Evan terkejut mendengarnya, namun sebisa mungkin ia menyembunyikan rasa terkejut tersebut. Menatap penuh selidik wajah Sariel yang tidak seperti biasanya. Mungkinkah wanita ini tau semuanya. Ia terkekeh setelahnya.
"Rupanya ada yang cemburu," gumamnya masih terkekeh pelan.
Sariel menatap Evan penuh tanya.
"Sariel, wanita yang kamu maksud kemarin itu adalah sepupuku. Dia baru saja datang dari luar negri lusa lalu. Bagaimana mungkin aku menolaknya saat dia meminta untuk mengajak jalan."
Sariel berdecih didalam hati. Dipikir Evan dirinya tidak melihat wajah wanita yang tidak asing tersebut. Walaupun rambutnya diwarnai dengan warna pirang, tetap saja Sariel merasa familiar melihatnya.
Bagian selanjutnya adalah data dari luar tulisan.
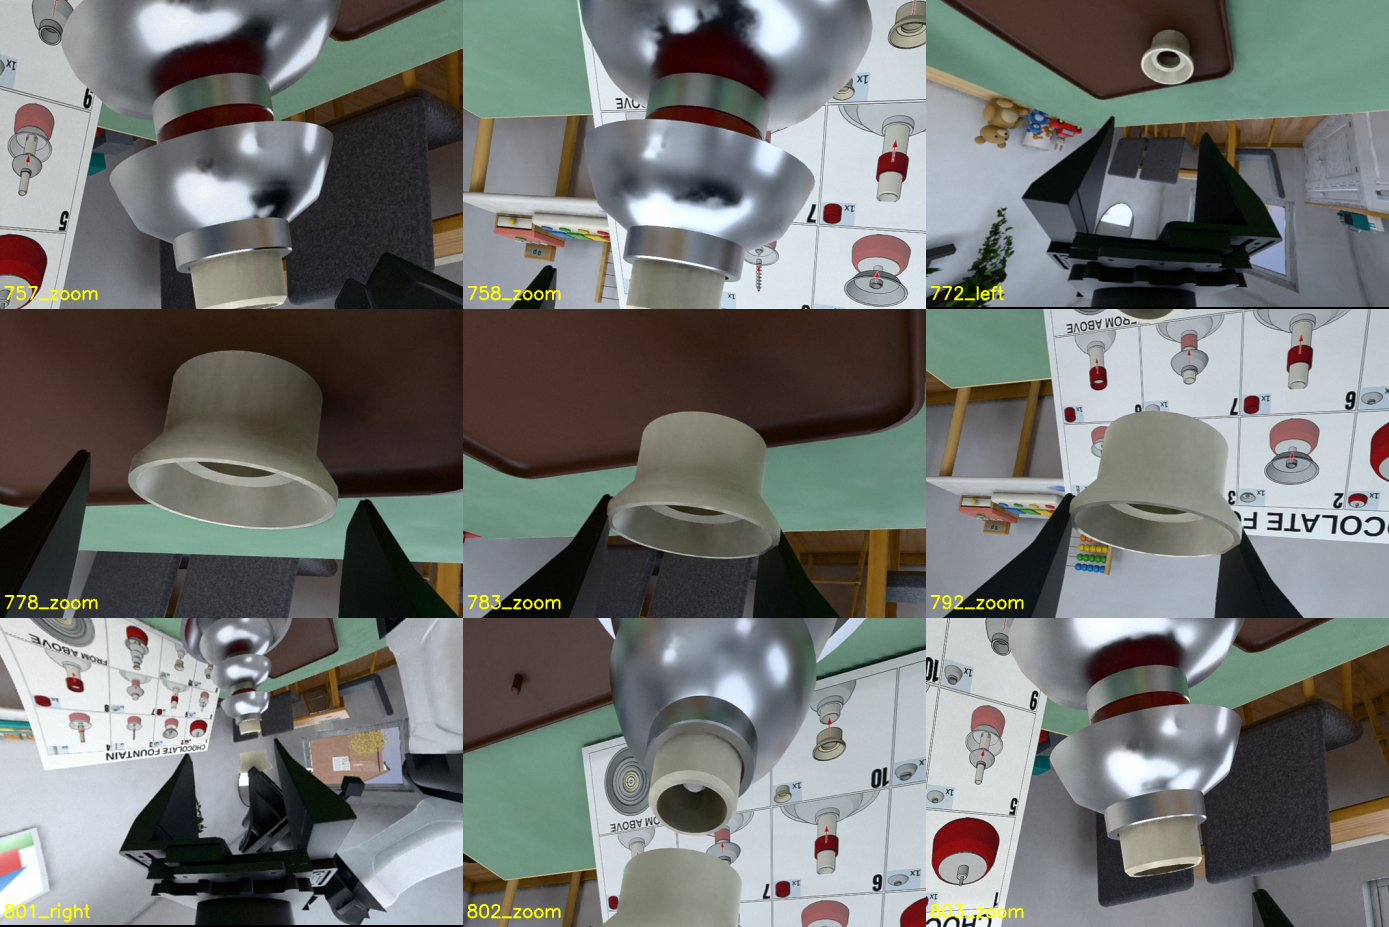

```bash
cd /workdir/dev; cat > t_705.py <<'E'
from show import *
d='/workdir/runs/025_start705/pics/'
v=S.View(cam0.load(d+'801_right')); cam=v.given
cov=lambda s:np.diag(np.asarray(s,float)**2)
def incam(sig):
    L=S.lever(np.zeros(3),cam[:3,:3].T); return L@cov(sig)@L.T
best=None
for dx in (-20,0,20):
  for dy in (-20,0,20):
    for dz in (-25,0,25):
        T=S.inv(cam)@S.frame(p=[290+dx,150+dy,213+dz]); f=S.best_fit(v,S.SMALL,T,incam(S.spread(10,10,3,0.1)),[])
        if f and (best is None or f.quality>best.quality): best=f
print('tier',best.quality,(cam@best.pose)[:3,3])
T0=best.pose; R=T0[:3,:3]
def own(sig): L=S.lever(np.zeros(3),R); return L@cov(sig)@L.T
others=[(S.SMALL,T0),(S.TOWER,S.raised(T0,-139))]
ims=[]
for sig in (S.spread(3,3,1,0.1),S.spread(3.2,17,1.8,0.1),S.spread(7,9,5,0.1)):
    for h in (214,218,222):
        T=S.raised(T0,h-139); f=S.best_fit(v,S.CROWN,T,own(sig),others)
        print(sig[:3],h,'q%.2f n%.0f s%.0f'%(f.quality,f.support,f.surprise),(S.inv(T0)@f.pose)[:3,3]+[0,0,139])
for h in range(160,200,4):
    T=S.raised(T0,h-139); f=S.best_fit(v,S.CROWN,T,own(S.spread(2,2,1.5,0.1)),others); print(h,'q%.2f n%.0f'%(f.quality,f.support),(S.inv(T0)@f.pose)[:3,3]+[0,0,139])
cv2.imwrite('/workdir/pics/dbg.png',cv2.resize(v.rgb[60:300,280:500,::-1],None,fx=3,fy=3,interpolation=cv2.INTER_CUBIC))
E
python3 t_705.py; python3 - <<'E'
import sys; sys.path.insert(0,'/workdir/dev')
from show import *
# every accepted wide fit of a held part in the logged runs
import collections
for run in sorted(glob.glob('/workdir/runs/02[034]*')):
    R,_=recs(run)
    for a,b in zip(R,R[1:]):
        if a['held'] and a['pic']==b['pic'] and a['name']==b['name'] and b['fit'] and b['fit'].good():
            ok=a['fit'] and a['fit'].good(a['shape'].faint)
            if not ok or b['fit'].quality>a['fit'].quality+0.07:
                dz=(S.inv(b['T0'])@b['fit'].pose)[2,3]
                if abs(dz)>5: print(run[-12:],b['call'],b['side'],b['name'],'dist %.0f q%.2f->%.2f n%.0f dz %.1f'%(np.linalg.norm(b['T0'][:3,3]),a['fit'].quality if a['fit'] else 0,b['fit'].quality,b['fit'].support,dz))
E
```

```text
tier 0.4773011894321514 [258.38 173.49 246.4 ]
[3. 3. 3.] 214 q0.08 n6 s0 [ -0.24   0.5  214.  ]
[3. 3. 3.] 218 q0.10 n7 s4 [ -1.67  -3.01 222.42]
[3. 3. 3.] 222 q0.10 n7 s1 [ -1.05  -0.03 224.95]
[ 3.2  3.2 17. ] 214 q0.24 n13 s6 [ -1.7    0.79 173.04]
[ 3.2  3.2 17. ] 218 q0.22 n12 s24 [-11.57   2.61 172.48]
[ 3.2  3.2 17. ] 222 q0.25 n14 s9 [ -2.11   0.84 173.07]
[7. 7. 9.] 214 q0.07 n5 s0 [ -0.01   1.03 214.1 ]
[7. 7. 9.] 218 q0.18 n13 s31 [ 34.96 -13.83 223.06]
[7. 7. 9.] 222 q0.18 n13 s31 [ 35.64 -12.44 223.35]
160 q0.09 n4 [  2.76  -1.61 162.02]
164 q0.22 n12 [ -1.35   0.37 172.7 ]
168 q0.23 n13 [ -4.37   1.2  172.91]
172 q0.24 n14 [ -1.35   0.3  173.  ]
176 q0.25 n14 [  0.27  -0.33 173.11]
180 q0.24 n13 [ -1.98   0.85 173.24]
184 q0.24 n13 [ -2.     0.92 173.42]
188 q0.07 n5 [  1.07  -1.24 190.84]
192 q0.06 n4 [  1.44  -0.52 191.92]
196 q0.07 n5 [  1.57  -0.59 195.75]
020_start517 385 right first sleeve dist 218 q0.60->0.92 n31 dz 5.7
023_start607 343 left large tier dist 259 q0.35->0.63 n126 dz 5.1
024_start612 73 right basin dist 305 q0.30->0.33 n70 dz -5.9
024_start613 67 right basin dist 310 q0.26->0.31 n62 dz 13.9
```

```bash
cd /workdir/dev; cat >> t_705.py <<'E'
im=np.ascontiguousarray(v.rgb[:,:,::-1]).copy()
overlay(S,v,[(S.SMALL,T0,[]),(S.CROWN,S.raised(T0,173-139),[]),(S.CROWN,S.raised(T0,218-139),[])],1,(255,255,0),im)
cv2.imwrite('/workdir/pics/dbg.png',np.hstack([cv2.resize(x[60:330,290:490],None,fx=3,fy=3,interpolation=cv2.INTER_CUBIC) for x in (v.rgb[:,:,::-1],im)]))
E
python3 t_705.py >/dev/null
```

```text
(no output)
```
"Dia memang agak manja kalau berhubungan denganku, makanya ia suka bergelayutan seperti itu."
Evan menatap Sariel yang masih diam.
"Sudahlah. Jangan terlalu dipikirkan mengenai kejadian tempo lalu. Lain kali akan aku perkenalkan dirimu dengannya, bagaimana?"
Sariel masih diam saja menatap Evan yang terus membujuknya. Kali ini ia benar-benar tak ingin lagi berurusan dengan lelaki playboy didepannya ini.
Dengan terpaksa Sariel mengajak Evan untuk kekebun bersamanya. Ia sudah tahu pasti, Evan pasti akan menolaknya. Ia benar-benar ingin lelaki didepannya ini menghilang dengan segera.
Dan benar saja, Evan tampak enggan mendengarnya. Ia pergi dari hadapan Sariel dengan alasan pekerjaan.